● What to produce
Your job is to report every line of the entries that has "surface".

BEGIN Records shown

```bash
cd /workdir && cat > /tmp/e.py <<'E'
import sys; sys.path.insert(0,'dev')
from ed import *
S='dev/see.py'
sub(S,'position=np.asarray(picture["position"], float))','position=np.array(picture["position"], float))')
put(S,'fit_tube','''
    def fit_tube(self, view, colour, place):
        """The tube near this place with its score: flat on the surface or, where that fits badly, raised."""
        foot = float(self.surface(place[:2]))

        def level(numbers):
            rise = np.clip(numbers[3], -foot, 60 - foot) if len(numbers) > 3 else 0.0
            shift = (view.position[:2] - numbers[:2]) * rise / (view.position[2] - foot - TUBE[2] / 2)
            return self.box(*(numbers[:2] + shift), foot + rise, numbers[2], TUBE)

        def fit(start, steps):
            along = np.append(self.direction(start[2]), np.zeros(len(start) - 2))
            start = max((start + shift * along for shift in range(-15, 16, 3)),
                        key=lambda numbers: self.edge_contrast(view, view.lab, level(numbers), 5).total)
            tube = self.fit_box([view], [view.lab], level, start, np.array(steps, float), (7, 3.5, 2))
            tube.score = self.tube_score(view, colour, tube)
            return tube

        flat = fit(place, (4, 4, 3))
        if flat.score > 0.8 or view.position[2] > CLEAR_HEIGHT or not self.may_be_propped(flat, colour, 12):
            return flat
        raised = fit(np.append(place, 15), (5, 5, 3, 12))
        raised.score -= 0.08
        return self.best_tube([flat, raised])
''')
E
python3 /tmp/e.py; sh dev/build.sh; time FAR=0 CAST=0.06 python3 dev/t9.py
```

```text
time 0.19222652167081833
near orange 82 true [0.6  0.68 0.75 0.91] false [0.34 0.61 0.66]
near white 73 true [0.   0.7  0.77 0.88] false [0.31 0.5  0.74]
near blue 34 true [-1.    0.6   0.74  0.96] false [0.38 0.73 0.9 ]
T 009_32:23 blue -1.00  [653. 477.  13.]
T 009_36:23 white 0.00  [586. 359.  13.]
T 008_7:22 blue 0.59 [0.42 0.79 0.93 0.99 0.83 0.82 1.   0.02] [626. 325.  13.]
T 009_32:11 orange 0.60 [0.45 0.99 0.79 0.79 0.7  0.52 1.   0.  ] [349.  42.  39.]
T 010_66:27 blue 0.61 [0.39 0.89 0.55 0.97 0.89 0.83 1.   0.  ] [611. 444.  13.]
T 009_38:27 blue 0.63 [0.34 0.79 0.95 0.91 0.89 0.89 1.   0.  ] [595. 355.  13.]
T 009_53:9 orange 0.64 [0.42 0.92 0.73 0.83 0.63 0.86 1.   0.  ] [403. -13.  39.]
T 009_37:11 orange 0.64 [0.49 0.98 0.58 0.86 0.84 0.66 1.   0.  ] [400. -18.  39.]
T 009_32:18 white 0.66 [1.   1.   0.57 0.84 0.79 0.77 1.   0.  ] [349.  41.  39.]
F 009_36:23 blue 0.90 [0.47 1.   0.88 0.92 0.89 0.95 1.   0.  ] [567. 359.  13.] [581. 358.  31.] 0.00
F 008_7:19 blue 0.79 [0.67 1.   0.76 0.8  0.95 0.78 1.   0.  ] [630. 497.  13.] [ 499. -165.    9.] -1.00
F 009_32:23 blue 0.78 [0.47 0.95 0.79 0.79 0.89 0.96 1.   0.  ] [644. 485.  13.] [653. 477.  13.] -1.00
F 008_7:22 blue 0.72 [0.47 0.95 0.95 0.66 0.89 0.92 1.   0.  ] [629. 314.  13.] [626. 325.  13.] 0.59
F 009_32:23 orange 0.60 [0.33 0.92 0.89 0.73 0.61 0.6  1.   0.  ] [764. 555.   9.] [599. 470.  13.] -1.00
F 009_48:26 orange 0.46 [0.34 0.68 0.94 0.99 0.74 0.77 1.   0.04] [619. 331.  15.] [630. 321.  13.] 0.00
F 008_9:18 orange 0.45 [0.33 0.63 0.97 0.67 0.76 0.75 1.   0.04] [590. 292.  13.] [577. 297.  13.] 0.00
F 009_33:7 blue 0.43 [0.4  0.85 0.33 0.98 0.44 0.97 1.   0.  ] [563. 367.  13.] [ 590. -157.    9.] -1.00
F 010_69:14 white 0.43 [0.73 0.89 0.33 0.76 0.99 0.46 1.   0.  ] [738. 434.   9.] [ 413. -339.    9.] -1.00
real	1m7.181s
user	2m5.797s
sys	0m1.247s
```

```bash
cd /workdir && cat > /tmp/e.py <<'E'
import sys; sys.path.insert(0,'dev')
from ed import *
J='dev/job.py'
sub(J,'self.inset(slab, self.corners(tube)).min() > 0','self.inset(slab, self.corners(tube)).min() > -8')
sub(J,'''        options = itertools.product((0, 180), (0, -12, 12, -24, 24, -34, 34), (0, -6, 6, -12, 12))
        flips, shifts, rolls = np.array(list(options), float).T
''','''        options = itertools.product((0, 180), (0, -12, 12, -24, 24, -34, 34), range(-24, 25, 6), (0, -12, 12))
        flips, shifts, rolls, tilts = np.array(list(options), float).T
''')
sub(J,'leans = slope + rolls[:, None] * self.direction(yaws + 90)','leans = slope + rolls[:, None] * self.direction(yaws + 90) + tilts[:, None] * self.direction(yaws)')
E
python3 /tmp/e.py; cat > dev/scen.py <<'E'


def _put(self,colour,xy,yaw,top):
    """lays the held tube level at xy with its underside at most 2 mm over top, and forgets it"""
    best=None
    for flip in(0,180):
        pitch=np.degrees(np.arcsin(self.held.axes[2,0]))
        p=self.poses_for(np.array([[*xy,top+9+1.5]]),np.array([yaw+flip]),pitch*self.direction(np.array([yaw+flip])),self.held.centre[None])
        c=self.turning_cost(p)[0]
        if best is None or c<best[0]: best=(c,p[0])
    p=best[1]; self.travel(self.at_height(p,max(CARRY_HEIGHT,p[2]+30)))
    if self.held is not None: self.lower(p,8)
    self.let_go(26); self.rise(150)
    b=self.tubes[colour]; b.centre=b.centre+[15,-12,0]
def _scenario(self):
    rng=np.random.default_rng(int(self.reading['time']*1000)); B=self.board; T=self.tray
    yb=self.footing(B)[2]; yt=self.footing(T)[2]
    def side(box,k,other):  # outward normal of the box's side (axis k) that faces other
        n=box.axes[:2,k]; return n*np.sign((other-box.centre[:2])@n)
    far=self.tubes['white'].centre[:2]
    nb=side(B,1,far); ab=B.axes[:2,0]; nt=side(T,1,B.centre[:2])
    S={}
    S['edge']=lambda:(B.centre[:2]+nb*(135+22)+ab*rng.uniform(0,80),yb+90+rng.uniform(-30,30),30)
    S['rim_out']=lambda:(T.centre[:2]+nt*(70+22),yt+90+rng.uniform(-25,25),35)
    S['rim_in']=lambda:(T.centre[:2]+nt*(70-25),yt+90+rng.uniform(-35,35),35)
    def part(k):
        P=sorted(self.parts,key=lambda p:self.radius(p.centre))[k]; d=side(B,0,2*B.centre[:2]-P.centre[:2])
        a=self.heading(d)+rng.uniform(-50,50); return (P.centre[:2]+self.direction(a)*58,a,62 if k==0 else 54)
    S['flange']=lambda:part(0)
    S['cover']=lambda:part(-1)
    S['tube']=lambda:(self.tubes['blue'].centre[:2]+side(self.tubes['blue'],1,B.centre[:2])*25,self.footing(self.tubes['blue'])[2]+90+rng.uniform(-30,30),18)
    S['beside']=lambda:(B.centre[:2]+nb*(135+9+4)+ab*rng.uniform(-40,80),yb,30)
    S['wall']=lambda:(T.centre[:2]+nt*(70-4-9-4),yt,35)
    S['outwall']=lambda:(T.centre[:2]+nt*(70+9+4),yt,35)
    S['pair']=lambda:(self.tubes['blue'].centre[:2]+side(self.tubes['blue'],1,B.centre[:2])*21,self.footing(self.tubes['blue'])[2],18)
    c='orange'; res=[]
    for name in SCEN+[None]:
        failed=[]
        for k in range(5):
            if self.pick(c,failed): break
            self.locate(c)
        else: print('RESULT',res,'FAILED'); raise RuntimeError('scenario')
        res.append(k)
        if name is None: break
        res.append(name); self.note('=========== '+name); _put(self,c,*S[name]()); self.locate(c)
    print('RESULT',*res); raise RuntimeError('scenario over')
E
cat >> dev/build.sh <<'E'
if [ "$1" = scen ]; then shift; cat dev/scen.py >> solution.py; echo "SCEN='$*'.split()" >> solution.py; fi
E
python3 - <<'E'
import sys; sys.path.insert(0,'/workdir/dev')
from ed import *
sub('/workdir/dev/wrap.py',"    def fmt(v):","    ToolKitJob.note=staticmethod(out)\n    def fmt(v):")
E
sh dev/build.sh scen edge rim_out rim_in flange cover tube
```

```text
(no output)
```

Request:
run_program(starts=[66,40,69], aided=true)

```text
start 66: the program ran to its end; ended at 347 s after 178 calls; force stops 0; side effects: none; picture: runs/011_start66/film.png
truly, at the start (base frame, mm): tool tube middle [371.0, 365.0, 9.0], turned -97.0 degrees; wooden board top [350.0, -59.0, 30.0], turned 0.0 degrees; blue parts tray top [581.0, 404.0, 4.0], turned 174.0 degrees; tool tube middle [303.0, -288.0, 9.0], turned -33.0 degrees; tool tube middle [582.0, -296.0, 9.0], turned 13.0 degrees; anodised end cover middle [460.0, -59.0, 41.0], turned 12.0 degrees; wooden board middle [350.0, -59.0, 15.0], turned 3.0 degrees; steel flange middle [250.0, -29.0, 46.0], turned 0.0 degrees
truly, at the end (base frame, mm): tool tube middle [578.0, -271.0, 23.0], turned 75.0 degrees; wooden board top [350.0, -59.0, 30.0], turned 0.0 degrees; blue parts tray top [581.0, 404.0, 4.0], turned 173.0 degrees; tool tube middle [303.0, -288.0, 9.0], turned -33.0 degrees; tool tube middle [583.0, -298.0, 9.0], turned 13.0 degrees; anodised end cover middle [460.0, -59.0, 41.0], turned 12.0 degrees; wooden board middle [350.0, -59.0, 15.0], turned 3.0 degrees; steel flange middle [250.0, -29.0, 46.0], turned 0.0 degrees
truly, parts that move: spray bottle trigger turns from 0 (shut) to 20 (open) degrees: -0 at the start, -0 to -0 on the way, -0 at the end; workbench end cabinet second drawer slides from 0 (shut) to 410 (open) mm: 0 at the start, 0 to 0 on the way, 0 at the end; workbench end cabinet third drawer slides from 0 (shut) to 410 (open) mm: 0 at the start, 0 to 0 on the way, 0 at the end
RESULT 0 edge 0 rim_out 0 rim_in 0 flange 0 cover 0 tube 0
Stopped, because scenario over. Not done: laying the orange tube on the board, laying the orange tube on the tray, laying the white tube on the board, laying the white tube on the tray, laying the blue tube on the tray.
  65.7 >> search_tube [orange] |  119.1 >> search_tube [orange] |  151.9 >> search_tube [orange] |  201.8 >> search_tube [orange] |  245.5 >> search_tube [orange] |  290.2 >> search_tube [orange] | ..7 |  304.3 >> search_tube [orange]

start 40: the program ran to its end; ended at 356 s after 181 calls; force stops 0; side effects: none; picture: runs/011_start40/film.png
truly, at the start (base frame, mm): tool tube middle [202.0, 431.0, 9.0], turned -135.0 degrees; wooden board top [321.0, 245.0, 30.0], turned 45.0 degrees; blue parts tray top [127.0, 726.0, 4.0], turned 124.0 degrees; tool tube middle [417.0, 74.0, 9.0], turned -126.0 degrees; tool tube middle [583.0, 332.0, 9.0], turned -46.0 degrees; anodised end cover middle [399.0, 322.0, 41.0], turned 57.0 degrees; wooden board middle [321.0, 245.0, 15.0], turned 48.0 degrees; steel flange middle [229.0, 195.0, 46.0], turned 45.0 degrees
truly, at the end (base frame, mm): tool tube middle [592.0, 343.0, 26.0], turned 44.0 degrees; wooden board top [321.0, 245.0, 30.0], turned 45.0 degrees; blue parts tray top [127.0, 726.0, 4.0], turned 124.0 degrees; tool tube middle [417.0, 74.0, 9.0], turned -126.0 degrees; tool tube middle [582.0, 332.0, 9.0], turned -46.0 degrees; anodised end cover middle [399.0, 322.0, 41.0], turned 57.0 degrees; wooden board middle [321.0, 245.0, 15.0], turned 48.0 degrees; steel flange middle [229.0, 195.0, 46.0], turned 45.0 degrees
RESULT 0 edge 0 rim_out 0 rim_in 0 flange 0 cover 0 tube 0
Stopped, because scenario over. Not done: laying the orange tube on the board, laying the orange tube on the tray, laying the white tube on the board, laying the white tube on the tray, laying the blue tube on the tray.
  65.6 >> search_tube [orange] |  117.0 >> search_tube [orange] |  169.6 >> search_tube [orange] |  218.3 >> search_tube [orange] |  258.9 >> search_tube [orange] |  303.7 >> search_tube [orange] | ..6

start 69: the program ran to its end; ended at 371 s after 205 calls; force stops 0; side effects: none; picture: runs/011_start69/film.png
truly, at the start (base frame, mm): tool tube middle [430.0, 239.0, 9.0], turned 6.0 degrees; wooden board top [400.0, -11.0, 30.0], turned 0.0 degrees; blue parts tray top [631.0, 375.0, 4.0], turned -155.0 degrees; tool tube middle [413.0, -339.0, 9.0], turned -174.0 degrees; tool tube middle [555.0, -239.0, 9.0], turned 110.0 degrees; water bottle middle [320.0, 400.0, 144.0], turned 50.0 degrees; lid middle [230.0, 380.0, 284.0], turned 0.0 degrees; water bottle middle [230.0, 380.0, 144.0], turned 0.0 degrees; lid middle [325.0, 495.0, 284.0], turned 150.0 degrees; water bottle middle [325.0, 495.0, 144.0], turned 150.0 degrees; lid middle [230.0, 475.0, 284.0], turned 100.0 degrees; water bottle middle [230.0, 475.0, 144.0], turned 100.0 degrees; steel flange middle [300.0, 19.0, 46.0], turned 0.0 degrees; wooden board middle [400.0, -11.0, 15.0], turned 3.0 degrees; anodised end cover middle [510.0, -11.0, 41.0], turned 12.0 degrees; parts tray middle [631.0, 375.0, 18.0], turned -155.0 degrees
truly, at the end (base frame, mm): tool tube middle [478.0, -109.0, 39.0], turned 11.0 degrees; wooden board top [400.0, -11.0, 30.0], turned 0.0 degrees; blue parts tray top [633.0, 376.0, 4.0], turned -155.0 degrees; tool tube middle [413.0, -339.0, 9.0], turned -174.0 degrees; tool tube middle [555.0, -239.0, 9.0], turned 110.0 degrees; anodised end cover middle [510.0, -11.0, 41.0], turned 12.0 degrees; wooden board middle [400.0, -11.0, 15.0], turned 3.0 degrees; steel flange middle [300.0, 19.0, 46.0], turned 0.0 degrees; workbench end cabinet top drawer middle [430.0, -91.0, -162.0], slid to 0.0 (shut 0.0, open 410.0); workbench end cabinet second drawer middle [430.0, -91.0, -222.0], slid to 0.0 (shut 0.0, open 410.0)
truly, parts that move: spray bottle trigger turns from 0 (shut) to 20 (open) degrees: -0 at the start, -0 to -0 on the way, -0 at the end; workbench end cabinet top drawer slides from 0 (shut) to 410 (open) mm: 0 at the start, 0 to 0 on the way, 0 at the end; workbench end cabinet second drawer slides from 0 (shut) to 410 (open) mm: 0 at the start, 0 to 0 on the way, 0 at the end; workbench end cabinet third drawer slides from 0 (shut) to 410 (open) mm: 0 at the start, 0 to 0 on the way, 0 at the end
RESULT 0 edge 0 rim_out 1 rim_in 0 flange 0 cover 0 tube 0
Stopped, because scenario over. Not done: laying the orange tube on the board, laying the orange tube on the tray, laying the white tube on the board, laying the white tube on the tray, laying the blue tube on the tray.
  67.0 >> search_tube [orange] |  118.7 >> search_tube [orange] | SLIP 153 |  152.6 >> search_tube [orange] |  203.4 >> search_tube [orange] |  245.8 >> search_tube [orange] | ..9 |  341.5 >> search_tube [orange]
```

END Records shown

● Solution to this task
        """The tube near this place with its score: flat on the surface or, where that fits badly, raised."""
        foot = float(self.surface(place[:2]))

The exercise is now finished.